Legislative Leaders Say They Are Closing In On Budget Deal

By Rachel La Corte, Associated Press

OLYMPIA, Wash. (AP) — With the deadline to avoid a potential government shutdown looming, legislative leaders said Tuesday they are close but have not yet reached final agreement on a new two-year state operating budget.

The Democratic-controlled House and Republican-led Senate have been struggling for months to find compromise on a budget that addresses a state Supreme Court mandate on education funding. They are in the midst of a third overtime session, and if a new budget isn’t signed into law by midnight Friday, a partial shutdown starts July 1.

Democratic Rep. Timm Ormsby, one of the main budget negotiators for the House, said they would need to have an agreement by Wednesday morning to ensure they get the budget to the governor in time. He said that legislative staff would need 48 hours to draft the bill.

While Washington state has never had a partial government shutdown, the Legislature has taken its budget talks to the brink before, including in 2013 and 2015, with budgets not signed by the governor until June 30 both years.

As for why this is the third time lawmakers are taking budget talks to the precipice of a shutdown, Ormsby said: “this is what divided government looks like.”

But he noted there has been no acrimony among negotiators.

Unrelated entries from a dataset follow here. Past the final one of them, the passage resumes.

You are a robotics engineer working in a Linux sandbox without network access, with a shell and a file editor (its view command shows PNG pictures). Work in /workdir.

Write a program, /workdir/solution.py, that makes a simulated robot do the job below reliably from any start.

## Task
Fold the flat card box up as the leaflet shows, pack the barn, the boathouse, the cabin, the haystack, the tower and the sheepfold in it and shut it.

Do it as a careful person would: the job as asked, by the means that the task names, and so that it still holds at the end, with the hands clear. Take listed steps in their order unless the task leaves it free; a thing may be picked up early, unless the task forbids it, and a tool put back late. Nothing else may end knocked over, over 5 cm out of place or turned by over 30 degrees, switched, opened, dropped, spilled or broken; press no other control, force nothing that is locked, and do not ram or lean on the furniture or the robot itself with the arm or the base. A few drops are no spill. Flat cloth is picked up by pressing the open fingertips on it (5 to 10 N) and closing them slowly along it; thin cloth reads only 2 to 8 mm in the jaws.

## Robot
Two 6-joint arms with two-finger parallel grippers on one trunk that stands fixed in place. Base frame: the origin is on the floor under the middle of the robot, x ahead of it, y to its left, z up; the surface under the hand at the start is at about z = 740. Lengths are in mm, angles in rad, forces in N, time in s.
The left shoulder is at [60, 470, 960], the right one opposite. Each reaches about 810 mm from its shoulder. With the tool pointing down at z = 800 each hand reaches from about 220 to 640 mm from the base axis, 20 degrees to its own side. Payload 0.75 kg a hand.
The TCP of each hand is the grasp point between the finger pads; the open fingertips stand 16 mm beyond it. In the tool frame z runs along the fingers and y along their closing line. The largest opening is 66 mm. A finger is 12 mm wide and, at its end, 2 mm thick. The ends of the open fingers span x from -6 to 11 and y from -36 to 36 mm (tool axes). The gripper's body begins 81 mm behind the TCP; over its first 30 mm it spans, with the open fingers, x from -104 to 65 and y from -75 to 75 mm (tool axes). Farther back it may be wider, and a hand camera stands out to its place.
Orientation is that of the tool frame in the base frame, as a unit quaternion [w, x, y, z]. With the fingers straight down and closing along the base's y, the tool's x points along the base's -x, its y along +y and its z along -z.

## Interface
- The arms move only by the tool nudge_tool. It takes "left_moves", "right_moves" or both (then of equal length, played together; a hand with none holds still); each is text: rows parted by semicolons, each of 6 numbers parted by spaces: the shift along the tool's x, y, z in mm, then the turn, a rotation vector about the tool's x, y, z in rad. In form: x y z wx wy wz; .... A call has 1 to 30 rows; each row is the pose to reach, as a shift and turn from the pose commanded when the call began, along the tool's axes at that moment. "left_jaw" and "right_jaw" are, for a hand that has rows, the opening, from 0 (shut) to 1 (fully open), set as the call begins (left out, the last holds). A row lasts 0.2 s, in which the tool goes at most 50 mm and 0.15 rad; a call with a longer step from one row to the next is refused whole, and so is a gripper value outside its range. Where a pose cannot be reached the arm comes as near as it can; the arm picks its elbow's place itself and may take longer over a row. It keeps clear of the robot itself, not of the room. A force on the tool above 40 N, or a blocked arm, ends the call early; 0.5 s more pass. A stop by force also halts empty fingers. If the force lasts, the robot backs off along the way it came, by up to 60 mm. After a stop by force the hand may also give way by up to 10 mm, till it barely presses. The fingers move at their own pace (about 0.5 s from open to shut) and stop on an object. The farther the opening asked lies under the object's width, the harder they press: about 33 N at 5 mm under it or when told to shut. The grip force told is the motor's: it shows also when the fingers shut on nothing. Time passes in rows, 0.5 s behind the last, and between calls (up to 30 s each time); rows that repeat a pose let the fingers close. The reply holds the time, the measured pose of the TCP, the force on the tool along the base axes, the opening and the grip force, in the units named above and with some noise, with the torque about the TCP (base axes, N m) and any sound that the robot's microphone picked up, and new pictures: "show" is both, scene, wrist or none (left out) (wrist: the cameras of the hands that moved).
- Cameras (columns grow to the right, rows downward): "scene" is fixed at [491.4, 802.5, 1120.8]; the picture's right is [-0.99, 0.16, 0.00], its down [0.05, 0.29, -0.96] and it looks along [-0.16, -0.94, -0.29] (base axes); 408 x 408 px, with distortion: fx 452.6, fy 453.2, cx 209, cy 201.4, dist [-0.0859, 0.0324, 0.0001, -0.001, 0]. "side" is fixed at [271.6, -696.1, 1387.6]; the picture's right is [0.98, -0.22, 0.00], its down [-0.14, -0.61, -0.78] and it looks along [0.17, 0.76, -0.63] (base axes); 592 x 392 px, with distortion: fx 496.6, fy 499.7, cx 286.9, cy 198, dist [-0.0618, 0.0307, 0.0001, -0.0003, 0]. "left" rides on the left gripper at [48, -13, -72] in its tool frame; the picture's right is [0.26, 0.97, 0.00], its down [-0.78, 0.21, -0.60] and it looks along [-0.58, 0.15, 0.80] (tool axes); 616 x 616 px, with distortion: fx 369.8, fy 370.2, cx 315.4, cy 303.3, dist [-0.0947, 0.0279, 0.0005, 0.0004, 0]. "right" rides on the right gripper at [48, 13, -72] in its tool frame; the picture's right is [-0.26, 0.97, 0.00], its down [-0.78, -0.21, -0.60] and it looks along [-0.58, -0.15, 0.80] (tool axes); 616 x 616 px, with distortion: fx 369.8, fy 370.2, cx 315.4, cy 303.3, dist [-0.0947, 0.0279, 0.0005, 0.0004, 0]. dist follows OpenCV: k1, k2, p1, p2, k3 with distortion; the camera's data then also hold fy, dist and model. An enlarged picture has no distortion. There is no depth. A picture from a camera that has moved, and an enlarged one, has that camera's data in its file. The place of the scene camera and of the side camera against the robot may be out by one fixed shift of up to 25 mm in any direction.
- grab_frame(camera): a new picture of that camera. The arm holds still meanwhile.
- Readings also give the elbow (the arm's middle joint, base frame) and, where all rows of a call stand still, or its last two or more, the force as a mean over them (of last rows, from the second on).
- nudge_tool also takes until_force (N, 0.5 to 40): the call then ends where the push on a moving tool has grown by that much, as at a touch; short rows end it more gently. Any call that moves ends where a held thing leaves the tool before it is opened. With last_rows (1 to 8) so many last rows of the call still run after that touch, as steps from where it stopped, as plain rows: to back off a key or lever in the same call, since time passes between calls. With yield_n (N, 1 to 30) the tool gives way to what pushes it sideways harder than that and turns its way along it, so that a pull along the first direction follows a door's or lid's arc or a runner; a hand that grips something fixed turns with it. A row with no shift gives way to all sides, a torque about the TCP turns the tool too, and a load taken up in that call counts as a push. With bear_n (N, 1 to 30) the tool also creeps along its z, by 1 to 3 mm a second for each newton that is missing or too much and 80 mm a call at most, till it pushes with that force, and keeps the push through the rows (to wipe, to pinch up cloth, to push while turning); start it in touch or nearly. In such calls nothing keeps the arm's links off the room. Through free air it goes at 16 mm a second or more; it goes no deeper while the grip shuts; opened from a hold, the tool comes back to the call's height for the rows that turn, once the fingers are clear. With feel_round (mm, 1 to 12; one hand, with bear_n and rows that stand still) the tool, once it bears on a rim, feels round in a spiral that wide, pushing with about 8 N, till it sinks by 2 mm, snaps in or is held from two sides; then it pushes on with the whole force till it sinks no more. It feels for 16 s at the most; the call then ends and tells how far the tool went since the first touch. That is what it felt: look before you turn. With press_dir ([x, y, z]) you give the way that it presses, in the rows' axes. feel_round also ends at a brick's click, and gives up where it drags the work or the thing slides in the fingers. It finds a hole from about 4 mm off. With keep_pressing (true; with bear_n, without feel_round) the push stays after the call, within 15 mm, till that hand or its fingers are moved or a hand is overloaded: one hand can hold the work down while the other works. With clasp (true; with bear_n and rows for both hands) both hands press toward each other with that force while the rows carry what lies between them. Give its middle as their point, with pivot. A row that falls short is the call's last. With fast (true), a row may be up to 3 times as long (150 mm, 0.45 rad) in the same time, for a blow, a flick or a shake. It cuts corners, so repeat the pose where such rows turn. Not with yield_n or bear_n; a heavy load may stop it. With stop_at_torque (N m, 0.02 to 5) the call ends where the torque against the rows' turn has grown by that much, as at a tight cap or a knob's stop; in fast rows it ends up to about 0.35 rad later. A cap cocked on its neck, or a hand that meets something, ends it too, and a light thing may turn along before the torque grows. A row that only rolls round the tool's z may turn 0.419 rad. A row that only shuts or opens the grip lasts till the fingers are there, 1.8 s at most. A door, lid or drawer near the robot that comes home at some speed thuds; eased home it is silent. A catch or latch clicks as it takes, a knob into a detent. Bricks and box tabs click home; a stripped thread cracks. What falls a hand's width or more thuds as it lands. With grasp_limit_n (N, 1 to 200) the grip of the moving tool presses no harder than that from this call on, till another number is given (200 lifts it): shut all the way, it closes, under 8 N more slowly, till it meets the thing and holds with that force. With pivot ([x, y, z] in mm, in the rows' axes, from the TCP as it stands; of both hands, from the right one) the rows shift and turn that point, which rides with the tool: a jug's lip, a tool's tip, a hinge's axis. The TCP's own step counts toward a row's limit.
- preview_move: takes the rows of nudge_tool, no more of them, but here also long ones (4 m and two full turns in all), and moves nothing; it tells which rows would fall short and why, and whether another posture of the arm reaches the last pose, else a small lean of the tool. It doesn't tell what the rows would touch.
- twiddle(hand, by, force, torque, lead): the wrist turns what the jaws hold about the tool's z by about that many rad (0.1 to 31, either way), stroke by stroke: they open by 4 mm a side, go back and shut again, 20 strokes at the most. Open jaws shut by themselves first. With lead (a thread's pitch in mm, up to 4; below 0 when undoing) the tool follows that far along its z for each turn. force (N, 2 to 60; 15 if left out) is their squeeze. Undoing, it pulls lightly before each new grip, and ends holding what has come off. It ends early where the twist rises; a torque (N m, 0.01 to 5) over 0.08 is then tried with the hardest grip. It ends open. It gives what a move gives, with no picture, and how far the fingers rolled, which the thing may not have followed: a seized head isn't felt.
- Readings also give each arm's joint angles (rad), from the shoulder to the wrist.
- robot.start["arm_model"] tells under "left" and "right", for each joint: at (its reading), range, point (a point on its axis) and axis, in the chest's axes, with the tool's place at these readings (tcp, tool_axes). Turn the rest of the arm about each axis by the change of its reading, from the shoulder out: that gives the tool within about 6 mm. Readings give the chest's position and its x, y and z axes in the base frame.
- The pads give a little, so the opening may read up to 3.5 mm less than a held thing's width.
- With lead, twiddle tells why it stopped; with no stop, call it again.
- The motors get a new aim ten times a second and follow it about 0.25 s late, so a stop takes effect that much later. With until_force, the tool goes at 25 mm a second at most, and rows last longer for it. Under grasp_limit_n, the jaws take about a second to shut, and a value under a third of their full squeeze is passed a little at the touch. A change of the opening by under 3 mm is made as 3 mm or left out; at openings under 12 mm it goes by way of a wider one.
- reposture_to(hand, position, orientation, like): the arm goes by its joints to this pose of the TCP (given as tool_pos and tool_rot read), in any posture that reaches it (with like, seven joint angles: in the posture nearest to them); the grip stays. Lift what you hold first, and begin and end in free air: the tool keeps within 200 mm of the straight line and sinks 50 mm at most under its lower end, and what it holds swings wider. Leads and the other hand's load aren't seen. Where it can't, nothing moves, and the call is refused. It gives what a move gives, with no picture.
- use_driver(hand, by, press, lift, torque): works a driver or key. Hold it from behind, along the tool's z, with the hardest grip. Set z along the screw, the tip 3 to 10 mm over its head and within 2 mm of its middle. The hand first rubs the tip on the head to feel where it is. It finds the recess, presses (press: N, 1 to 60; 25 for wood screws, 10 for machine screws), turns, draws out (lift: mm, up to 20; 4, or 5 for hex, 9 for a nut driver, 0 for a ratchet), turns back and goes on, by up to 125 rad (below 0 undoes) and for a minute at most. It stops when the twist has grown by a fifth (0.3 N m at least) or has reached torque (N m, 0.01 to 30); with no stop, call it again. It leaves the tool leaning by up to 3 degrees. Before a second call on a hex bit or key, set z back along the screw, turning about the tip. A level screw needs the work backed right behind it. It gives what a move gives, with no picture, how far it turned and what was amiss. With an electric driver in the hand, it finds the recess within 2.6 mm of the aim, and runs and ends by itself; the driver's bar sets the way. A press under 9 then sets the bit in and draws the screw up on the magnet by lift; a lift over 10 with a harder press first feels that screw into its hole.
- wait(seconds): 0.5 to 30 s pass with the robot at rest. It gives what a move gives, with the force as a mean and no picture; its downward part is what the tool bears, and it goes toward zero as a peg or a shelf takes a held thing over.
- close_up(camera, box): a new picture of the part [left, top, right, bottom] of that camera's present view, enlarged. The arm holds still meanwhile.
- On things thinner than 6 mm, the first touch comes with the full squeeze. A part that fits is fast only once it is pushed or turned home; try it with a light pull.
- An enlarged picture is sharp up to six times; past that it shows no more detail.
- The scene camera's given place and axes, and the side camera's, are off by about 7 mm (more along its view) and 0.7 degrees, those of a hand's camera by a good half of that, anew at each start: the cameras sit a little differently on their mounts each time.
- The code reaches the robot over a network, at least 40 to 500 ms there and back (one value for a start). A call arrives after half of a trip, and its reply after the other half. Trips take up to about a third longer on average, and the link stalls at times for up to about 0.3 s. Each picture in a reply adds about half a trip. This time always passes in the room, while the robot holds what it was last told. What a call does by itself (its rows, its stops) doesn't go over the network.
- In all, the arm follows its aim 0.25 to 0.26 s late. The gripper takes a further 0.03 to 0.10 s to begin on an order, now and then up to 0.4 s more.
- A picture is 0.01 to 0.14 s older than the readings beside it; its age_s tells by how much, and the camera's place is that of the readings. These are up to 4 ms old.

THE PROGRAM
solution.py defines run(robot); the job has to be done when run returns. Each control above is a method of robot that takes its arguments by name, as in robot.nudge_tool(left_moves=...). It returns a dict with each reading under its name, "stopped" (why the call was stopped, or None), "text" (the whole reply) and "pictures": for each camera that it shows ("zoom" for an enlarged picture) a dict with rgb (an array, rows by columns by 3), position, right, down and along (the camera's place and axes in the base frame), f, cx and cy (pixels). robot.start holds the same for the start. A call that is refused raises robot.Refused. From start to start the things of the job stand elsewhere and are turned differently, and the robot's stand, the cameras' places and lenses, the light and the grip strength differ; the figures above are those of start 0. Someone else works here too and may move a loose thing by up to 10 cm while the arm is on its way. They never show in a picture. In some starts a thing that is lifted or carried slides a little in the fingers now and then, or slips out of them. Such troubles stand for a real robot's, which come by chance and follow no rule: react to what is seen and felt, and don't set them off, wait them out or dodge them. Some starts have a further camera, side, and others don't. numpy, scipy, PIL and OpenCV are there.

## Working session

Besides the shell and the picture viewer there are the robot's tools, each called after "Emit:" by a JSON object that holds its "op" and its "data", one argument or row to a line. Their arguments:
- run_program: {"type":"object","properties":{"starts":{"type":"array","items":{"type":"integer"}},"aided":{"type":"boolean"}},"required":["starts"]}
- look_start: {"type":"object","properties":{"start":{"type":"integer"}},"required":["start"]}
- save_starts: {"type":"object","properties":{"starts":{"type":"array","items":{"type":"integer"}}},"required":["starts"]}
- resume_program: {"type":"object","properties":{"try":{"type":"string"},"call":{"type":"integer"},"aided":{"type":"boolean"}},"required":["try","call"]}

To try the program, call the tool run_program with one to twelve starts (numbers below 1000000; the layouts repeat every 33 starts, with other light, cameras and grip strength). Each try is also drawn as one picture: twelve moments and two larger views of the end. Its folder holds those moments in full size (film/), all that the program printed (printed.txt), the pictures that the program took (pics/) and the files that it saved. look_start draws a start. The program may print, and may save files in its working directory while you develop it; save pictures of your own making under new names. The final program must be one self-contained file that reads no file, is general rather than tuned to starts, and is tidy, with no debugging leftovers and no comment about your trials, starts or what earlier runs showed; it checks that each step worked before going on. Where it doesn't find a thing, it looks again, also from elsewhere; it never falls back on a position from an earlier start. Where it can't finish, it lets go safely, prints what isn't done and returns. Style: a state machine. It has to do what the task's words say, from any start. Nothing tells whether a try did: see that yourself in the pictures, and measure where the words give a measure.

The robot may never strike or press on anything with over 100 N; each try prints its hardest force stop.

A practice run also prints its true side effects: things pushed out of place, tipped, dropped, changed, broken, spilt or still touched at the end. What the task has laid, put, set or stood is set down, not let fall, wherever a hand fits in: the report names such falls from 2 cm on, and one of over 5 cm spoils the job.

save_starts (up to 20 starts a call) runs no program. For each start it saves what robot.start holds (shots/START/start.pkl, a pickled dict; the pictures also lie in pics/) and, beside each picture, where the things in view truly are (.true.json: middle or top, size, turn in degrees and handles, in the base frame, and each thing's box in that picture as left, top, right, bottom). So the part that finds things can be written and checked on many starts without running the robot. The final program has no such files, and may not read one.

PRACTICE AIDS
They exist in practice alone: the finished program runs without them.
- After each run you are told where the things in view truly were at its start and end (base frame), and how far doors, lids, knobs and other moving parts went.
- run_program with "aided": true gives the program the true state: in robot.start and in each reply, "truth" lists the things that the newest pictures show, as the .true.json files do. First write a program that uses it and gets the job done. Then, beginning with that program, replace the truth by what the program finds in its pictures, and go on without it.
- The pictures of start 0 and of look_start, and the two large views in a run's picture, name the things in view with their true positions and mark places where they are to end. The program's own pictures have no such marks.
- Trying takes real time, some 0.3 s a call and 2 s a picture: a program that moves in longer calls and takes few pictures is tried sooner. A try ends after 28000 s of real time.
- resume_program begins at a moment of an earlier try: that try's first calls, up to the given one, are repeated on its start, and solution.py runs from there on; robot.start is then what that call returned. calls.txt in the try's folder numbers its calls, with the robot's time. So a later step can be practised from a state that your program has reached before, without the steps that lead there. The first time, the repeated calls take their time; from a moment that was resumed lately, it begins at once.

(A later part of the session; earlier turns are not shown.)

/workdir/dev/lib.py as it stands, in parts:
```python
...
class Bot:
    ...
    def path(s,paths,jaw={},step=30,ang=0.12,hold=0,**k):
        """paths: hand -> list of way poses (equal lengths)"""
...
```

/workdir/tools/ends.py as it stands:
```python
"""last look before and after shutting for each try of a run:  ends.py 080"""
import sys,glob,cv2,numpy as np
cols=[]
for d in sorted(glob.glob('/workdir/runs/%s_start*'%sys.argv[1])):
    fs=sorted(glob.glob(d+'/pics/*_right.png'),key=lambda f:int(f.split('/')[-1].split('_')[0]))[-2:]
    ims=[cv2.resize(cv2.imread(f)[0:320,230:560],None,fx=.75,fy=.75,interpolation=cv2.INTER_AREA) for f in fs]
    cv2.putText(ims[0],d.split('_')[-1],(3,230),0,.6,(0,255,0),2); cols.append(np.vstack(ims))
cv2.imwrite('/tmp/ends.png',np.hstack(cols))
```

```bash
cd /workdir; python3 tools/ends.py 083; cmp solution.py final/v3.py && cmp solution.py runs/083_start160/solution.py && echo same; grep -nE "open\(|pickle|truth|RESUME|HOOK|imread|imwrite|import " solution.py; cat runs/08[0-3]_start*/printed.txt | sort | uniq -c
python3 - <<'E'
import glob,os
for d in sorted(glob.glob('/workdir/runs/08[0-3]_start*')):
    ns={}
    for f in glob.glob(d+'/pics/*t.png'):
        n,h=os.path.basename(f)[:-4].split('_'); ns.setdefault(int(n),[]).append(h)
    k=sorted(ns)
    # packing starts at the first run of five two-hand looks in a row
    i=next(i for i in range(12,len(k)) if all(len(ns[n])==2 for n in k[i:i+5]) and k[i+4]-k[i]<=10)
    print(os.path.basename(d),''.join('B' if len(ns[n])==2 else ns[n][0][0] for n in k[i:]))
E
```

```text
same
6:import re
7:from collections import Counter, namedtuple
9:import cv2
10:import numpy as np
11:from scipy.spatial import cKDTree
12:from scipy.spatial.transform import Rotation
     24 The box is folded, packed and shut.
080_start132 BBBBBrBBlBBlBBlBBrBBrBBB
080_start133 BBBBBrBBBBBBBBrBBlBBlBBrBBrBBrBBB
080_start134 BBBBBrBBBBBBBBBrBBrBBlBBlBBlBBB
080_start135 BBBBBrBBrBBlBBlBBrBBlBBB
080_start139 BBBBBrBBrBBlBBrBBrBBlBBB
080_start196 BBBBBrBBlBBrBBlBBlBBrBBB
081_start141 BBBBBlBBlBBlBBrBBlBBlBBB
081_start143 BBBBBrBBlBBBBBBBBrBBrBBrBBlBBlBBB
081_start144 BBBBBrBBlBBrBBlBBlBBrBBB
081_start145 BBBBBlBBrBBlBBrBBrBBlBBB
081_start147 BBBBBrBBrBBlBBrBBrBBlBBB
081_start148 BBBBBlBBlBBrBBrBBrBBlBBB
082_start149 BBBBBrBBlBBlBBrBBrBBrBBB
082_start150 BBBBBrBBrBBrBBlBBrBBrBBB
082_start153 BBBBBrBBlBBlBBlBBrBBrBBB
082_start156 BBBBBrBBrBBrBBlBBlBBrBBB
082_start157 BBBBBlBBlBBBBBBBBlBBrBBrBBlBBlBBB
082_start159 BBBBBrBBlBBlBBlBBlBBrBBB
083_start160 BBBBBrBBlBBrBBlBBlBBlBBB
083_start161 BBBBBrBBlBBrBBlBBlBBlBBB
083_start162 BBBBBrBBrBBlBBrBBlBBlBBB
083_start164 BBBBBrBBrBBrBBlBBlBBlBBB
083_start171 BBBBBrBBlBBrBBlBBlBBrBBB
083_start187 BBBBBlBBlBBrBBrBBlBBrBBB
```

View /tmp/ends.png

“We’re just representing disparate political philosophies and trying to understand what those are,” he said. “Trying to overcome them has been the work, but the tone has always been good and remains good.”

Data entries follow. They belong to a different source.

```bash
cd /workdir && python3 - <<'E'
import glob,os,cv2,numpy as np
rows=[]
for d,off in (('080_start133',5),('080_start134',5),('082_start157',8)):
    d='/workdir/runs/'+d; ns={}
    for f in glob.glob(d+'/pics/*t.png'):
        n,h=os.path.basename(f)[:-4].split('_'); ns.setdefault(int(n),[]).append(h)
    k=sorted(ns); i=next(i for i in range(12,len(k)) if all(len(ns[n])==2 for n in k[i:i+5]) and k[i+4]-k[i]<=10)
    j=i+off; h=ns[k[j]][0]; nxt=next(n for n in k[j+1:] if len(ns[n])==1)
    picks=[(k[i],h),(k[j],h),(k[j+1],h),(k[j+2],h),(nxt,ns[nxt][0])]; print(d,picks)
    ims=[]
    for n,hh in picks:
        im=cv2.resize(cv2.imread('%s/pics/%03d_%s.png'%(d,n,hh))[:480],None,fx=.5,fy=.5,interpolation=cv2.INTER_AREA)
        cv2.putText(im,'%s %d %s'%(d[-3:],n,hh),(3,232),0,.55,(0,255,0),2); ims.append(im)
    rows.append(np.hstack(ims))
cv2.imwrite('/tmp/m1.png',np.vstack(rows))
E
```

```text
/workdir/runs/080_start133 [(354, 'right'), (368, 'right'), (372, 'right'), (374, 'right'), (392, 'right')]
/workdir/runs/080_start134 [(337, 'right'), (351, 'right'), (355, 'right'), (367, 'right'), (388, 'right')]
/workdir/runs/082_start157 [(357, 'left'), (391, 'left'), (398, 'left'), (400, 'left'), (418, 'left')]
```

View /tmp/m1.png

An added challenge for the Legislature this year is addressing the education component of the budget.

The state has been in contempt of court since 2014 for lack of progress on satisfying a 2012 high court ruling that found that school funding was not adequate. Lawmakers have already put more than $2 billion toward the issue since the ruling, but the biggest piece remaining of the court order is figuring out how much the state must provide for teacher salaries. School districts currently pay a big chunk of those salaries with local property-tax levies. Senate Republicans and House Democrats have disagreed on several areas, including whether or not new taxes are needed.

“This is the most complicated public policy that any of us have seen here in Olympia,” said Republican Senate Majority Leader Mark Schoesler. “Getting it right is really important.”

Contingency plans for a potential shutdown have been ongoing for weeks, and notices went out last week to about 32,000 state workers warning them they will be temporarily laid off if a budget is not in place by the deadline. A partial shutdown would affect everything from community supervision of offenders on probation, to meal services to the elderly to reservations made at state parks.

Gov. Jay Inslee said that the threat of a shutdown is causing considerable anxiety for both state employees and residents who rely on state services.

“We want legislators to be able to focus on relieving that anxiety as soon as possible,” he said.